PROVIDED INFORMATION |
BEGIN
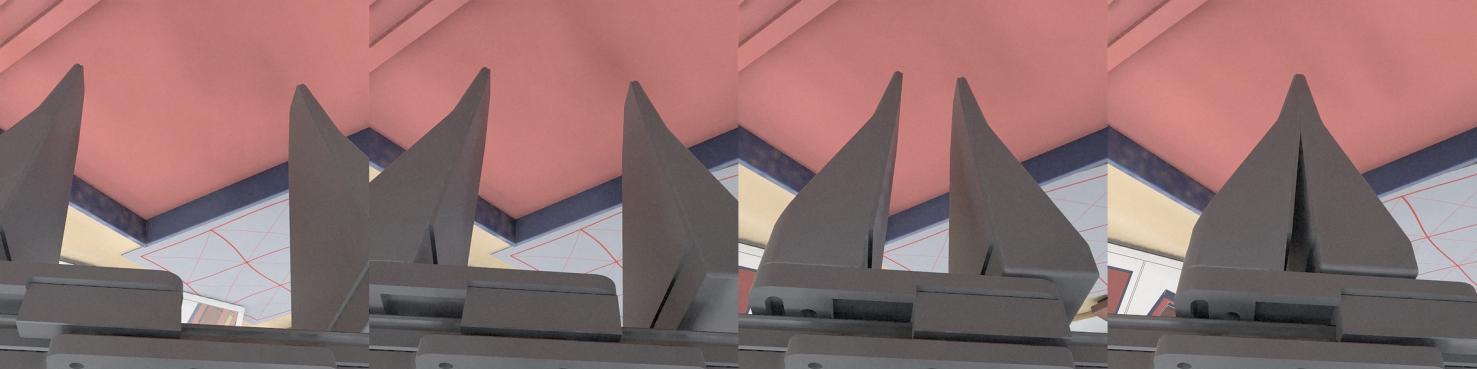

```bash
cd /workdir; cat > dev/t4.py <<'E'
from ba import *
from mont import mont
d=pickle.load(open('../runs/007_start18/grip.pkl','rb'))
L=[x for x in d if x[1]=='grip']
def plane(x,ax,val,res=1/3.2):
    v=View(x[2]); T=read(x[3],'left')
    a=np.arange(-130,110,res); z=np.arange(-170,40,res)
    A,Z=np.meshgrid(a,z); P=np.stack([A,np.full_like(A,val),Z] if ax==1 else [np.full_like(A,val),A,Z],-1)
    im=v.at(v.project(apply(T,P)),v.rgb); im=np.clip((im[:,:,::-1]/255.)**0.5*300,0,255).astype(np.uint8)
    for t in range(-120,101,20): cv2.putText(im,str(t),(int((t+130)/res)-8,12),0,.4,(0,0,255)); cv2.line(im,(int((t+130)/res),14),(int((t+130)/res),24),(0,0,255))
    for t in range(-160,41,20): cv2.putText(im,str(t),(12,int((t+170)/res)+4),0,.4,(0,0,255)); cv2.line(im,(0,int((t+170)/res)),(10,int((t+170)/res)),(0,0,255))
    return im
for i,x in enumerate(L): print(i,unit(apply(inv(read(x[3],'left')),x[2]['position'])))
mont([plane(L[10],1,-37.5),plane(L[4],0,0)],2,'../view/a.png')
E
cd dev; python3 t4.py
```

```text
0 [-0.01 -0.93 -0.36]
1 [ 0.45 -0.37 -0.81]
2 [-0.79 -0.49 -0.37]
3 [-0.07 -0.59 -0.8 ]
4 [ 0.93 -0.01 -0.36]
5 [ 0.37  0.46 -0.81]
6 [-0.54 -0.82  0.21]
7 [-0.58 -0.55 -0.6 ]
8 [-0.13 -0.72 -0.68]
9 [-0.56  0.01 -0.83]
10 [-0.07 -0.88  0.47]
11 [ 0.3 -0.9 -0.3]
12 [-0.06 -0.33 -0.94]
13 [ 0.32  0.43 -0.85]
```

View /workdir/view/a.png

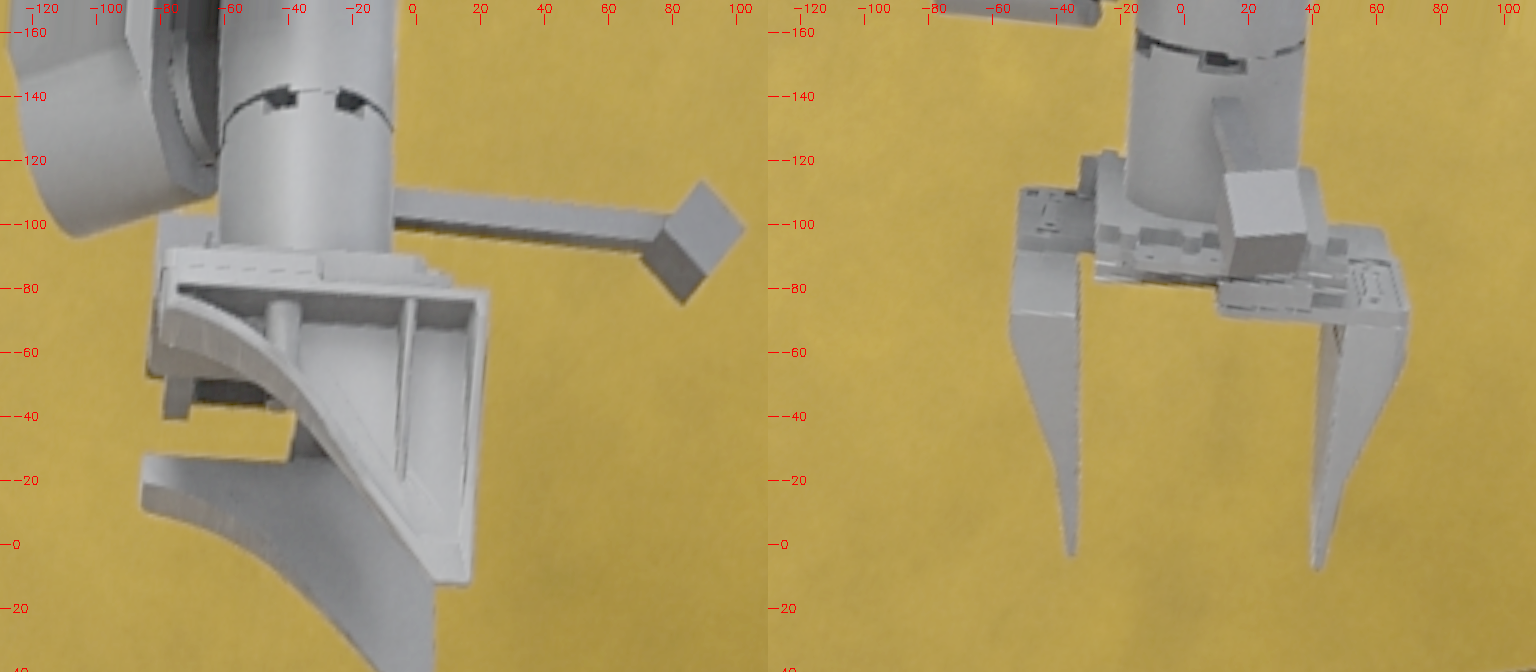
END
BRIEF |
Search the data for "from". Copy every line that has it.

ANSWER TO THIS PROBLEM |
from ba import *
from mont import mont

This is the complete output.